Tesla releases a new Full Self-Driving Beta update with performance improvements

Tesla has started to release a new Full Self-Driving Beta update with some performance improvements – although it doesn’t look like a huge update from the release notes.

FSD Beta enables Tesla vehicles to drive autonomously to a destination entered in the car’s navigation system, but the driver needs to remain vigilant and ready to take control at all times.

Since the responsibility rests with the driver and not Tesla’s system, it is still considered a level-two driver-assist system, despite its name. It has been sort of a “two steps forward, one step back” type of program, as some updates have seen regressions in terms of driving capabilities.

Tesla has frequently been releasing new software updates to the FSD Beta program and adding more owners to it.

Since the wider release of the beta last year, there are currently over 400,000 Tesla owners in the program in North America – virtually every Tesla owner who bought the FSD package on their vehicles.

Earlier this year, Tesla started to push the FSD Beta v11 update, which was an important update that merged Tesla’s FSD Beta software stack primarily used on roads and city streets with Tesla’s Autopilot software stack, which is used as a level-two driver-assist system on highways.

Now Tesla is starting to internally push a new FSD Beta v11.4 update, which Elon Musk claimed included “major improvements.”

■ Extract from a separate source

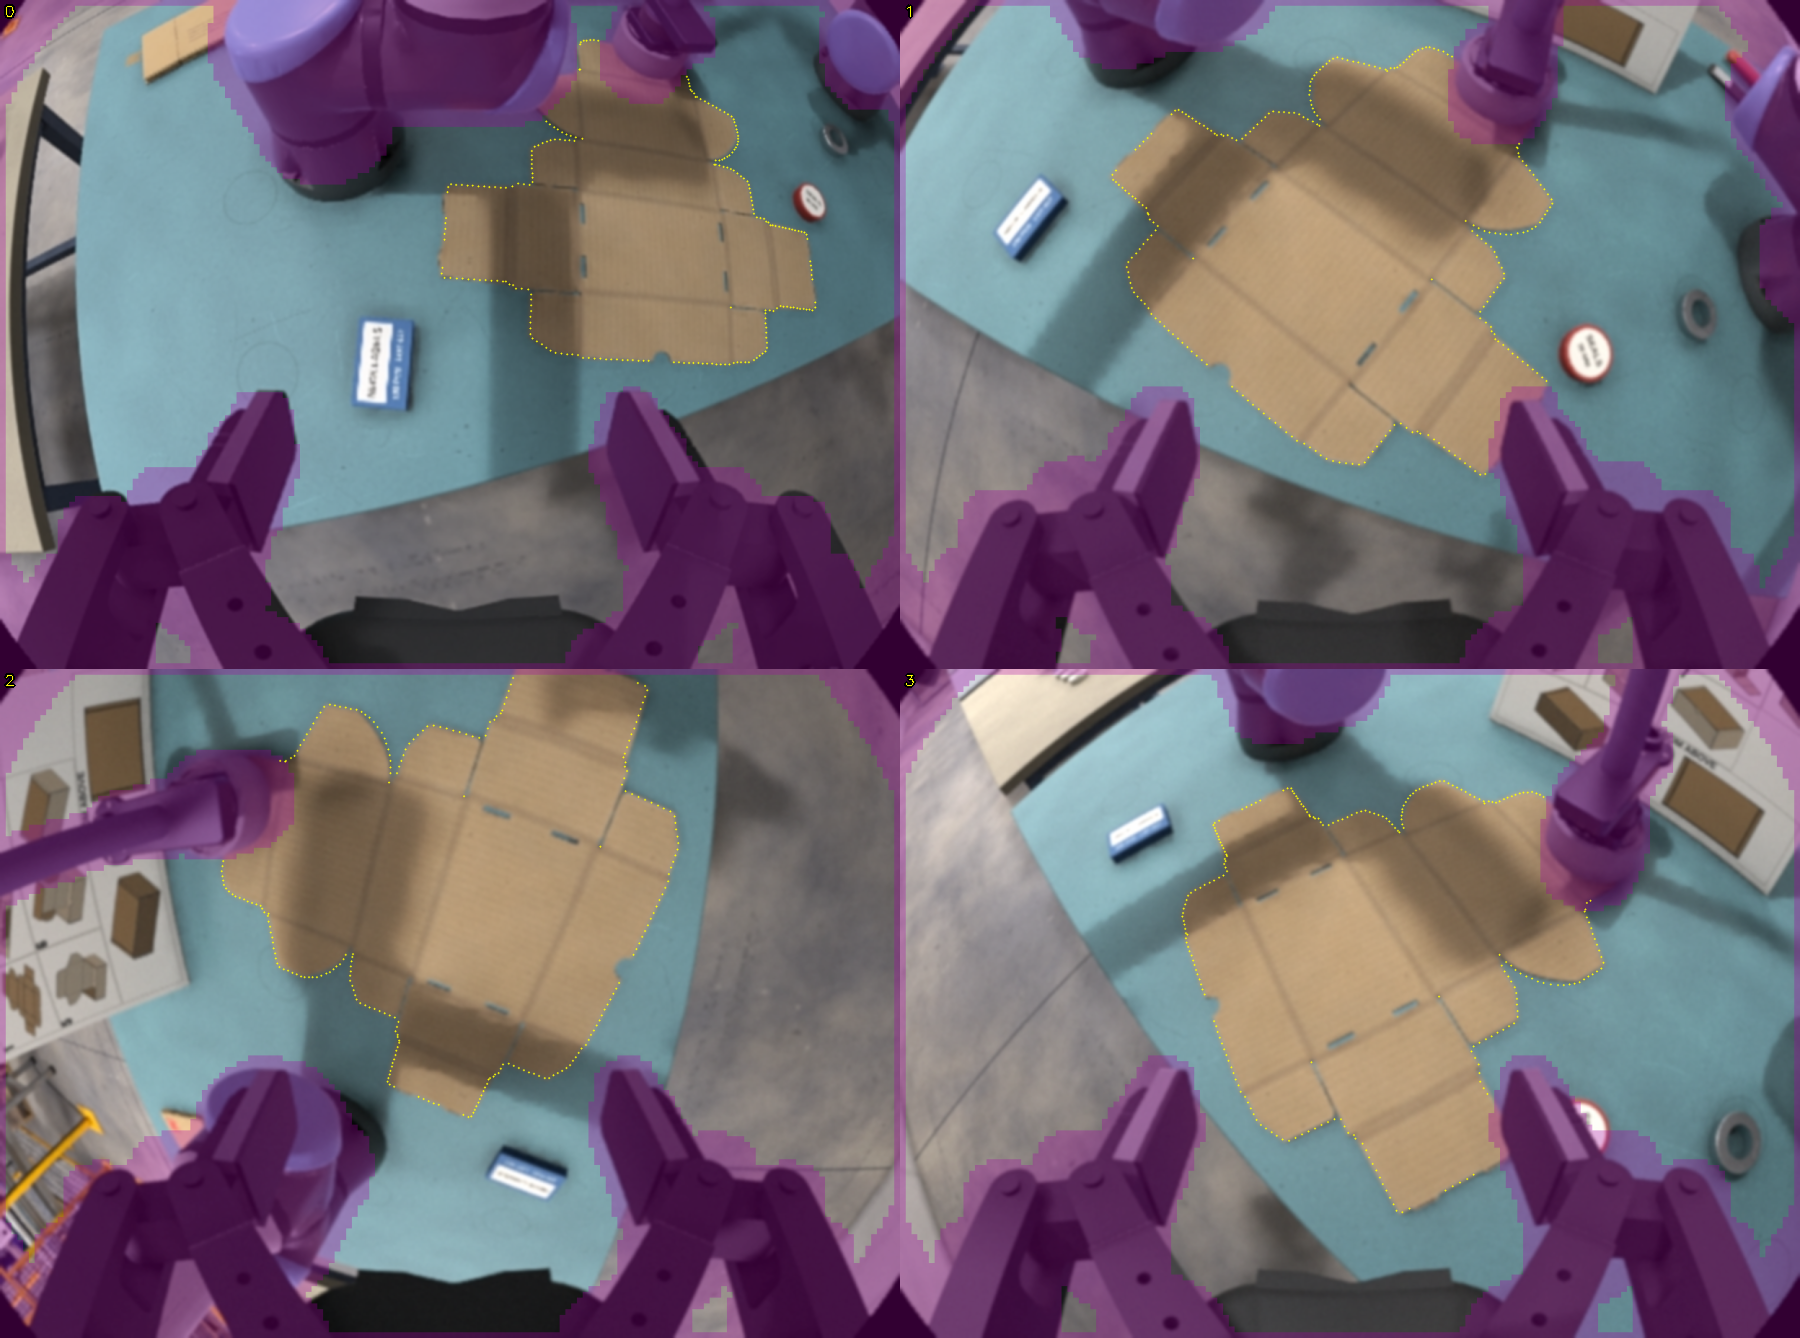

Today, we have the release notes for Tesla FSD Beta v11.4.1 (via Not a Tesla App), and it includes the details of the update:

  • Improved control through turns, and smoothness in general, by improving geometry, curvature, position, type and topology of lanes, lines, road edges, and restricted space. Among other improvements, the perception of lanes in city streets improved by 36%, forks improved by 44%, merges improved by 27% and turns improved by 16%, due to a bigger and cleaner training set and updated lane-guidance module.
  • Added lane-guidance inputs to the Occupancy Network to improve detections of long-range roadway features, resulting in a 16% reduction in false negative median detections.
  • Improved ego’s assertiveness for crossing pedestrians in cases where ego can easily and safely cross before the pedestrian.
  • Improved motorbike recall by 8% and increased vehicle detection precision to reduce false positive detections. These models also add more robustness to variance in vision frame-rate.
  • Reduced interventions caused by other vehicles cutting into ego’s lane by 43%. This was accomplished by creating a framework to probabilistically anticipate objects that may cut into ego’s lane and proactively offset and/or adjust speed to position ego optimally for these futures.
  • Improved cut-in control by reducing lane-centric velocity error by 40-50% for close-by vehicles.
  • Improved recall for object partial lane encroachment by 20%, high yaw-rate cut-in by 40%, and cut-out by 26% by using additional features of the lane-change trajectory to improve supervision.
  • Reduced highway false slowdowns related to underestimated velocities for faraway objects by adding 68K videos to the training set with improved auto-labeled ground truth.
  • Smoothed in-lane offsetting for large vehicles by tuning the amount of lateral jerk allowed for the maneuver.
  • Improved lateral control for upcoming high-curvature merges to bias away from the merging lane.